According to the report, on average, those businesses asked had migrated 45% of their workloads and applications to the cloud. However, this did correlate to organisation size as organisations with more than 5,000 employees have further to go, with less than a third (31%) of workloads and applications migrated. This could be the result of having larger, more complicated systems, the report suggests.

Nearly half (43%) of respondents found security to be one of the greatest challenges they had faced during their migration. A lack of internal skills (34%), gaining budget approval (32%), and progressing legacy migration solutions (32%) were other significant challenges organisations had faced.

The report shows half of respondents found their organisation had to ‘rearchitect' more workloads and optimise them for the cloud than they had expected. Further, only just over a quarter (27%) found that labour/logistical costs have decreased – a key driver for moving to the cloud in the first place, Afghan says.

“Every migration journey is unique in both its destination and starting point. While some organisations are either ‘born in the cloud' or can gather the resources to transform in a relatively short space of time, the majority will have a much slower, more complex path," he says.

"Many larger organisations that have been established for a long time will have heritage IT systems and traditional processes that can't simply be lifted and shifted to the cloud straight away due to commercial or technical reasons, meaning a hybrid IT approach is often required," Afghan says.

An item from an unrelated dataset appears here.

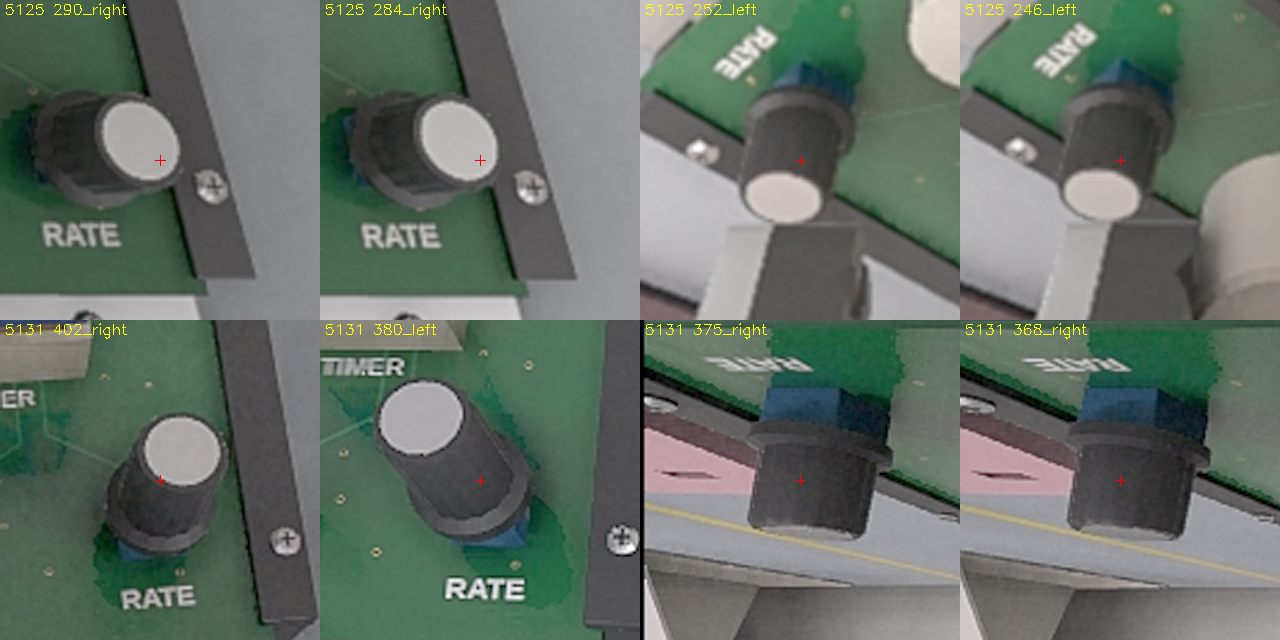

"Many organisations haven't yet fully explored how they can make hybrid work for them, combining the benefits of newer cloud services whilst operating and optimising their heritage IT estate."
 
Despite some of the challenges outlined in the report, the majority (86%) of respondents agree that the benefits of cloud are compelling enough to outweigh its downsides. For more than three-quarters (76%) of organisations, moving to the cloud has driven an improvement in IT service levels, while two-thirds (67%) report that cloud has proven more secure than on-premise.

Overall, three-quarters of organisations claimed to be satisfied with their cloud migrations, the report shows. However, only 16% were ‘extremely satisfied' – which Afghan says indicates most organisations have not yet seen the full benefits or transformative potential of their cloud investments.

In addition, 42% of respondents currently believe that cloud had ‘overpromised and underdelivered'.

“It's no longer enough to think of cloud as simply a way to benefit from initial cost savings or just another place to store applications and data," says Afghan.

"Today, the move to cloud is driving a spirit of innovation right across the enterprise, paving the way for advanced digital services to be rolled out in a highly accessible, faster and more cost-effective way – whether that's AI, RPA, complex data analytics or machine learning," he says.

"Only through the alignment of IT and lines of business leadership – in terms of goals, vision, direction and mindset – can organisations fully unleash the potential of cloud to address their key business objectives, whether that is improving business agility, delivering an enhanced customer experience or enhancing business efficiencies.”